Bu makaleye konu olan mektup, Osmanlı Arşivi Bâb-ı Âsafî Mektûbî Kalemi evrakı arasındadır. Erzurum Gümrükçüsü Mehmed Esad Ağa’dan Halil Ağa’ya gönderilen (1213/1798) tarihli bu mektubun içeriği, Türk İdare Tarihi’ne oldukça farklı bir katkı sağlayacak türdendir. Burada, eski bir üst dereceli memurun dilinden farmasonlar adıyla tarif edilen bir grubun varlığına işaret edilmektedir. Osmanlı arşiv belgeleri arasında farmason kelimesine yer verilen en eski tarihli belgenin, şimdilik kaydıyla birlikte, bu belge olduğu tesbit edilebilir. Aynı mektupta yine üst dereceli bazı idarecilerin suçlandığı satırlar, siyasî tanımlar ve doğal konuşma üslûbuyla kaleme alınan düşünceler, bir makale konusu olarak incelenmeyi gerektirecek değerdedir.

 Gümrükçü Mehmed Esad Ağa Kimdir?
 Mehmed Esad Ağa′nın nereli ve kimin oğlu olduğuna dair esaslı bir bilgi yoktur.
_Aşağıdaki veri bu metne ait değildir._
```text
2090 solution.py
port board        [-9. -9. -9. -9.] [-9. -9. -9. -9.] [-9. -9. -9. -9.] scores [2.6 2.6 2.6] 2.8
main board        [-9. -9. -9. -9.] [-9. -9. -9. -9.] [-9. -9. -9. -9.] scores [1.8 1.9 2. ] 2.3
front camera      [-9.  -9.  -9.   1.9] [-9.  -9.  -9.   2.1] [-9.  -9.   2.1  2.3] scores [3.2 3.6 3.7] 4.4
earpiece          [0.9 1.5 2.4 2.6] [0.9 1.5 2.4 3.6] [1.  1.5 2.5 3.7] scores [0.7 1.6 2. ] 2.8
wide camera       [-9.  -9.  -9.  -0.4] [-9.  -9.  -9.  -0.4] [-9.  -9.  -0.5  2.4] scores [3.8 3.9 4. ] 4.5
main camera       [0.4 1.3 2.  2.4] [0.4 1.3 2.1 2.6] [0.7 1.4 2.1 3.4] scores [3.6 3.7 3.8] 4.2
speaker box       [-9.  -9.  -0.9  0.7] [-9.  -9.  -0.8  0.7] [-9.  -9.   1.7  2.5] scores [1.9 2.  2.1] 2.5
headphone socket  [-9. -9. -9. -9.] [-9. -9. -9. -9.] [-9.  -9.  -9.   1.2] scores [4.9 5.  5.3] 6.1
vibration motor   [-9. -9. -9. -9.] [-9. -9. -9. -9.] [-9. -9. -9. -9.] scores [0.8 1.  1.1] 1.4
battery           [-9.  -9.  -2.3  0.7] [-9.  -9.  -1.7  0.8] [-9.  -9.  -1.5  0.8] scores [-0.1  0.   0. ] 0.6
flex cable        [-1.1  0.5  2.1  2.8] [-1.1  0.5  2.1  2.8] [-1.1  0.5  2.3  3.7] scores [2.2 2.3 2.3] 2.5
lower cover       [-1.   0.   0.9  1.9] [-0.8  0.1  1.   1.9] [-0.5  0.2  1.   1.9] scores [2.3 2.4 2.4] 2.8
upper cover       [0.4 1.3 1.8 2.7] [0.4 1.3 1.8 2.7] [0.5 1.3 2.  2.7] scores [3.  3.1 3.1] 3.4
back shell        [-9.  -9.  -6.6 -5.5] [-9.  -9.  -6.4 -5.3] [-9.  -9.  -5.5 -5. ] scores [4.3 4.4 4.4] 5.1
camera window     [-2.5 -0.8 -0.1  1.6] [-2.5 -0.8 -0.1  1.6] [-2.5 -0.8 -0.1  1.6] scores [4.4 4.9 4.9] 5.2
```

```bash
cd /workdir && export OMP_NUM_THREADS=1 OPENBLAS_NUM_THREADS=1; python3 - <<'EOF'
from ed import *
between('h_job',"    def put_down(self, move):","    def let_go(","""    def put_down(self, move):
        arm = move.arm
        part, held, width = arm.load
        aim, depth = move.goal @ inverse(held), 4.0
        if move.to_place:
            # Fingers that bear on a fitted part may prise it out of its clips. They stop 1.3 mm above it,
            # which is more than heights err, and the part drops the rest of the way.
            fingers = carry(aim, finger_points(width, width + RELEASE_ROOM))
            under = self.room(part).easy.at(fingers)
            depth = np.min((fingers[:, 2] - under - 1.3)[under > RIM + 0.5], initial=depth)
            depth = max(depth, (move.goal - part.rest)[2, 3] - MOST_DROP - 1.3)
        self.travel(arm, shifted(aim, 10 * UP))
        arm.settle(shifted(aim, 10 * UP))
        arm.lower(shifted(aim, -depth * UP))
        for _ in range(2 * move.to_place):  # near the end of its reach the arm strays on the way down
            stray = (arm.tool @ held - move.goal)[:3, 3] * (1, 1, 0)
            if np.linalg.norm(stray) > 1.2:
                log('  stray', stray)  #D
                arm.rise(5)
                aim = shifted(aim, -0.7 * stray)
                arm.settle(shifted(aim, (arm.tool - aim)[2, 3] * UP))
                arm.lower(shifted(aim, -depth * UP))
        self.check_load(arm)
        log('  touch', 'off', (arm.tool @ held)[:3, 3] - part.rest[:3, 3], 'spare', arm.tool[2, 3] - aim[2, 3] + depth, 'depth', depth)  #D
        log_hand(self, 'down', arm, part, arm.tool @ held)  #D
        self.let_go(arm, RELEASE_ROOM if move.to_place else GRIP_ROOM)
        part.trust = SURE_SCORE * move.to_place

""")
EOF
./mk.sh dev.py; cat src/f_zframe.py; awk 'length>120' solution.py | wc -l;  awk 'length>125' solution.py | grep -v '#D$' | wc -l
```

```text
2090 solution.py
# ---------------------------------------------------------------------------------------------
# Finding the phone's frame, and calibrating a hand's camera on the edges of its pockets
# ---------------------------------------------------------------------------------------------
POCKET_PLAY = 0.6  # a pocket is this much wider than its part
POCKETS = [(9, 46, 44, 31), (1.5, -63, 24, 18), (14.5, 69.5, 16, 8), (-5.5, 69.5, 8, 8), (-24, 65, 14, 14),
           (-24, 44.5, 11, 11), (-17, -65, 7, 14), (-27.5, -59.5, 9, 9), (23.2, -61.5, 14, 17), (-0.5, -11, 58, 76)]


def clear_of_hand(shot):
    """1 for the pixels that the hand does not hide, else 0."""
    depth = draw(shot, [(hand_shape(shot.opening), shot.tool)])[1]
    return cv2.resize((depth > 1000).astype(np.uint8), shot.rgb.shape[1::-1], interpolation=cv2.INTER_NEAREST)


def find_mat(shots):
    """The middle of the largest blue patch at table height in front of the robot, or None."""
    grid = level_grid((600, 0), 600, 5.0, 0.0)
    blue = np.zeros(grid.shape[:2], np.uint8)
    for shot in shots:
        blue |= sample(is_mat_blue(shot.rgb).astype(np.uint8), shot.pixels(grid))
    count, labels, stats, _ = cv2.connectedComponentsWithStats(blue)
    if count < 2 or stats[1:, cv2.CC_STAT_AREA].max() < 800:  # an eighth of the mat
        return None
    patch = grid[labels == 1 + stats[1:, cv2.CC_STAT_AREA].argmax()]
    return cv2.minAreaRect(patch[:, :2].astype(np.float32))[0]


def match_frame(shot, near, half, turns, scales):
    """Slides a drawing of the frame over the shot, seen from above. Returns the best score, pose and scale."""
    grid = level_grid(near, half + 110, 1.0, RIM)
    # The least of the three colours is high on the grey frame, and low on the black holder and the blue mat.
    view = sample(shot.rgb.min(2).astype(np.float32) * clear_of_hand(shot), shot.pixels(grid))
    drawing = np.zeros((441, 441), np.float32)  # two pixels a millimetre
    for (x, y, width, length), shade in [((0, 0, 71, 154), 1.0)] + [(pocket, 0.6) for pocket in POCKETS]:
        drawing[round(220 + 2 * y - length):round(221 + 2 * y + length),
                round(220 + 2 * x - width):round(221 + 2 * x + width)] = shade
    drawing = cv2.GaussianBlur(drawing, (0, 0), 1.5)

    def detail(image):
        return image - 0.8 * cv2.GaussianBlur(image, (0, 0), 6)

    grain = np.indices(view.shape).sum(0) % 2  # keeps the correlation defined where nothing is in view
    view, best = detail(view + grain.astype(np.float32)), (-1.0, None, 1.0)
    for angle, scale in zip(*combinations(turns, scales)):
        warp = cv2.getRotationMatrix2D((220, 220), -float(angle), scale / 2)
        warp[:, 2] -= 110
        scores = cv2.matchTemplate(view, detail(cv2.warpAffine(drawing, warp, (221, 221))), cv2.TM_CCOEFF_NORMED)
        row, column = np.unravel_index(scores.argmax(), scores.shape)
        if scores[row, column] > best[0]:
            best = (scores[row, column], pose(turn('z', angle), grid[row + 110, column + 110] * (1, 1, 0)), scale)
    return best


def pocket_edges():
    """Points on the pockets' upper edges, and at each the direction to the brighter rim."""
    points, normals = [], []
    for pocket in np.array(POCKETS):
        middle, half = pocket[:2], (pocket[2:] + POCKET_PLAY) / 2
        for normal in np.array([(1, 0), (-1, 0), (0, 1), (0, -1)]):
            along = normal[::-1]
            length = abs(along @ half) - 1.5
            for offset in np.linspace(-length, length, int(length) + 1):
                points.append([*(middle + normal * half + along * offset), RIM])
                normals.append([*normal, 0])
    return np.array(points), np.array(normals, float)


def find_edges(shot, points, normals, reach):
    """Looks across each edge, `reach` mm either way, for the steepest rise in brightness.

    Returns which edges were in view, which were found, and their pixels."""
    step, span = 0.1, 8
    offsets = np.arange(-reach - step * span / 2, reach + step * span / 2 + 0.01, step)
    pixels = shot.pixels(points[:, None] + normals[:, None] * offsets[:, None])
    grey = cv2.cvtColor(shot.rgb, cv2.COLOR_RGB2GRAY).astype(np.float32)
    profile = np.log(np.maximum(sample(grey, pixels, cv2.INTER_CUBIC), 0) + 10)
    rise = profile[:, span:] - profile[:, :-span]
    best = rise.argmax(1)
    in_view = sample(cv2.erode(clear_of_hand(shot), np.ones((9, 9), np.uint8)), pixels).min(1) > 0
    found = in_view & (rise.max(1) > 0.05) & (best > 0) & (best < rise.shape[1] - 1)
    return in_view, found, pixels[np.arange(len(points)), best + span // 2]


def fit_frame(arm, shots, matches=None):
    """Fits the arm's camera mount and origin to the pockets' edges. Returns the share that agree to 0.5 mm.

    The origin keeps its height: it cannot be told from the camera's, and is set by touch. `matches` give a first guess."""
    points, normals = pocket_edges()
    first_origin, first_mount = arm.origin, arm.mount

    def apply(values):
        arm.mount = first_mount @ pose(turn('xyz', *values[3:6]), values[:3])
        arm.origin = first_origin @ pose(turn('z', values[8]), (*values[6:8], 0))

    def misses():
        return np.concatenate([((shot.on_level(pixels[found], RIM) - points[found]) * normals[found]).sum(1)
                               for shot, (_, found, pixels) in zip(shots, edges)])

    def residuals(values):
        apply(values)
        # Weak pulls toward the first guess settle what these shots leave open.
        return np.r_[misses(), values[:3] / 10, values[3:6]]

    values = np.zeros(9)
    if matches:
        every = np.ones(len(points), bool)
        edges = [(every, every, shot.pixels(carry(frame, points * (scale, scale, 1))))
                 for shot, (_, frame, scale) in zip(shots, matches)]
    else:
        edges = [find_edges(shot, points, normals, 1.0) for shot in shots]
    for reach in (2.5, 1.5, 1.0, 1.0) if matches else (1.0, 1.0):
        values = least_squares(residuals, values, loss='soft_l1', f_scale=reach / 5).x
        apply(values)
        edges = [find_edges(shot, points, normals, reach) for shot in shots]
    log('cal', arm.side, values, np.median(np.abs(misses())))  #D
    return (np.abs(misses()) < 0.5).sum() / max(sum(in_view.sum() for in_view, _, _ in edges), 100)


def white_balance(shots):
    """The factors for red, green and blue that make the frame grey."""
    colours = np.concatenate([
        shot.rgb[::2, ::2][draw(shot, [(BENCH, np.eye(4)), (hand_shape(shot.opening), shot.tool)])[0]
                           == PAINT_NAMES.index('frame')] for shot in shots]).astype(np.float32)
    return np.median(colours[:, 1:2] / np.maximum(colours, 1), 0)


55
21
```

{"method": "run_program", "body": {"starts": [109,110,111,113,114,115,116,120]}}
Kendisinin kapıcıbaşı unvanı yanında kardeşi Mehmed Said Ağa′nın da Üçüncü Selim’in rikâbdârı[1] oluşu babalarının önemli bir Osmanlı şahsiyeti olduğunu akla getirmektedir. Cizye Muhasebecisi Mehmed Emin Efendi dayılarıdır.[2] Hatice bint-i Abdullâh′ın (2 Receb 1213/10 Aralık 1798) tarihli “Hâlâ Rikâbdâr-ı Şehriyâri Mehmed Said Ağa′nın hemşîresi Nâile bint-i İbrahim′in vefatıyla mahlûl kalan İstanbul Gümrüğüne havâle Mîzân-ı Harîr-i Bursa mukāta‘asından bir sehmin kendisine devrini istediği” arzuhalinden anladığımıza göre kız kardeşleri Nâile Hanım, babalarının adı İbrahim'dir.
Esad Ağa Erzurum Gümrük Eminliği′nde bulunmuş ve “Gümrükçü” lakabıyla tanınmış bir şahsiyettir. Erzurum Gümrük Emaneti′ni veya Maden-i Hümayun Eminliği′ni deruhte edenlerden bazılarına daha sonraki görevlerinde Şark Seraskerliği ve Erzurum Valiliğinin (Veysizade Emin Paşa), Sadaret makamının (Yusuf Ziya Paşa) tevcih edildiği bilinmektedir. Bazı paşaların da Gümrükçü lakabı ile anılması (Osman Paşa, Hüseyin Paşa) bu görevin önemini tebarüz ettirir.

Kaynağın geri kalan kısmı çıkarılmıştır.